The fact that you are new to this is not particularly important. Did you use a white pattern that was the same level of stimulus as the color patterns? Unless you did not, the data is the data. It doesn't change just because the person collecting it hasn't has a lot of experience. The mere fact that both of you report that lowering the green saturation tool has almost no effect on green saturation is, by itself, pretty strong evidence that the CMS has a pretty severe design flaw.
What you guys were finally left with was just lowering the main color control and then trying to compensate for the loss in luma by raising the brightness controls on the various colors, which is at best a kluge. You might want to see if you can get the brightness of green, yellow, and cyan higher without also raising their saturation levels back to where they were.
Cine4Home posted an almost perfect corrected gamut (although without the raw data so it's difficult to know how the Y values were, but I would trust someone like Ekkehart). ColdMachine posted he had no problems following Ekkeharts "hint" to adjust the gamut to perfection. None of those who have "cracked it" have said how they did it exactly, but I believe you stand a better chance to get it right if you are more experienced than me, not from a collecting data point of view (I hope I got that right!), but from a "strategy" point of view. I'm making stabs in the dark, and discovering as I go how the principles work, which is obviously not the bet way to tackle a convoluted CMS like the 750's.
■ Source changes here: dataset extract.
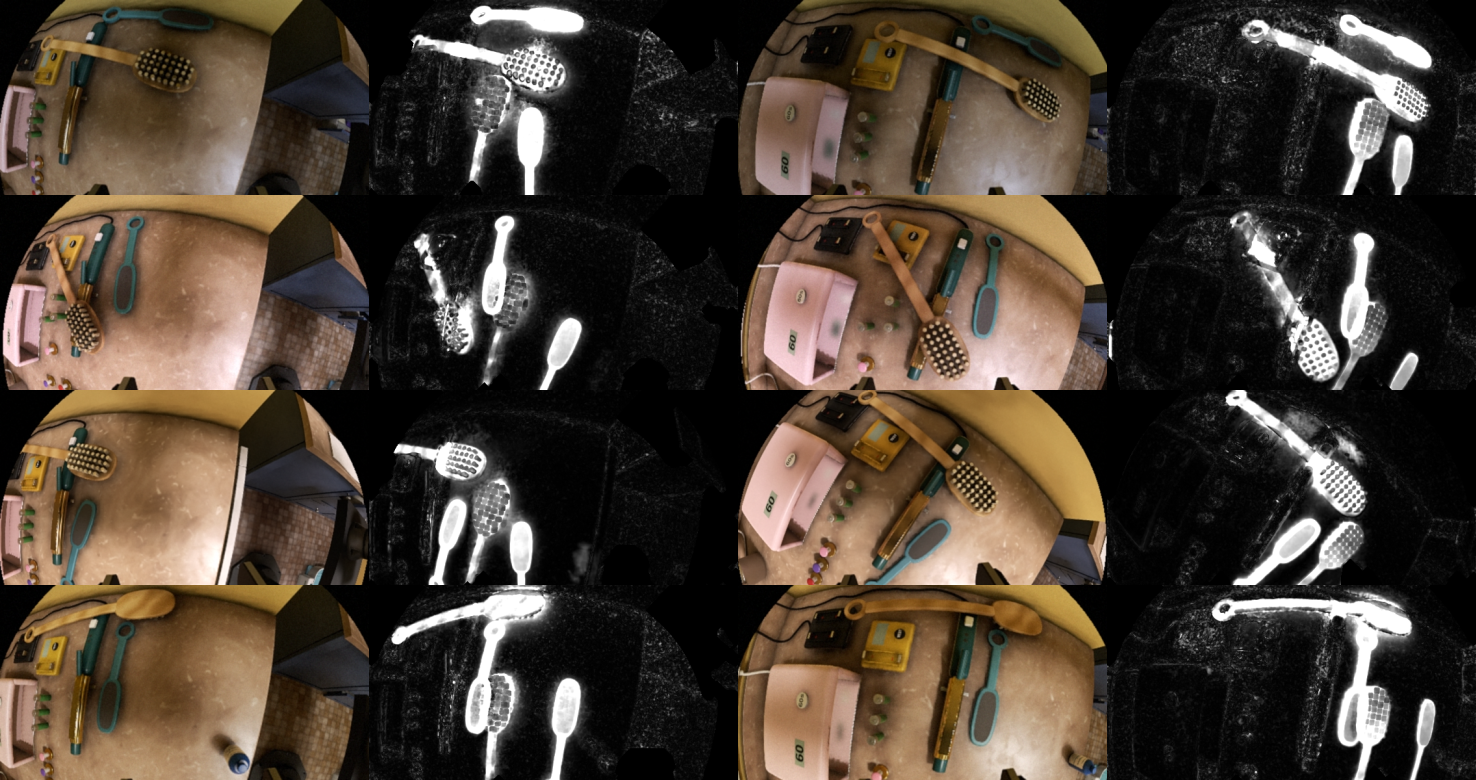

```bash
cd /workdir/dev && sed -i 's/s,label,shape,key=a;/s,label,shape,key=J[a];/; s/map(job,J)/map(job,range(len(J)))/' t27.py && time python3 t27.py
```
In my last attempt, as I explained, I didn't have at hand the Y percentages for each primary/secondary, so although I did get a better result, it's not a surprise it's still not perfect.
What I mean by strategy is what's the best way to get you from an uncorrected gamut where saturation/hue only can't get you close enough on th x,y space to the best "starting point" to play with saturation/hue before adjusting with brightness. Do you only adjust the color setting? Do you also adjust the tint (which I haven't done in my last attempt as it looked like it was making things worse)? How far down do you push the color? -14 was not enough, so I went all the way to -30 (the maximum) to test the theory, but something in between may allow, after saturation/hue/brightness correction, to get a perfect gamut.
I hope this makes sense. I'm going, this week-end if I can (just caught bad cold!) to try starting from scratch on a new user setting, following exactly the procedure you outline in your very helpful guide, and using the Y percentages you provide to try and get something closer. I'm sure LovingDVD (and others) will try as well, and hopefully we'll get something that's closer...
One question to help me understand what's still wrong in my values: when you say that apart from red, my colors are grossly inaccurate, could you quantify/explain why? Is there something flawed in the theory I am exploring, which is to lower the color value (we still need to find the optimum parameter) to be able to use hue and saturation to bring the colors spot on on the x,y space, and then use the brightness control to compensate for the loss of luminance generated by the lowering of the color control and get Y closer?
If the theory is not flawed, I really believe that it is possible to greatly improve the results (especially if using the correct target Y data as a reference, which I didn't have druing my last attempt, I was just trying to lower dE empirically). If the theory is flawed, then I'm clueless at this stage regarding how to make progress...
Hope this makes some kind of sense. It's hard to argue with your teacher!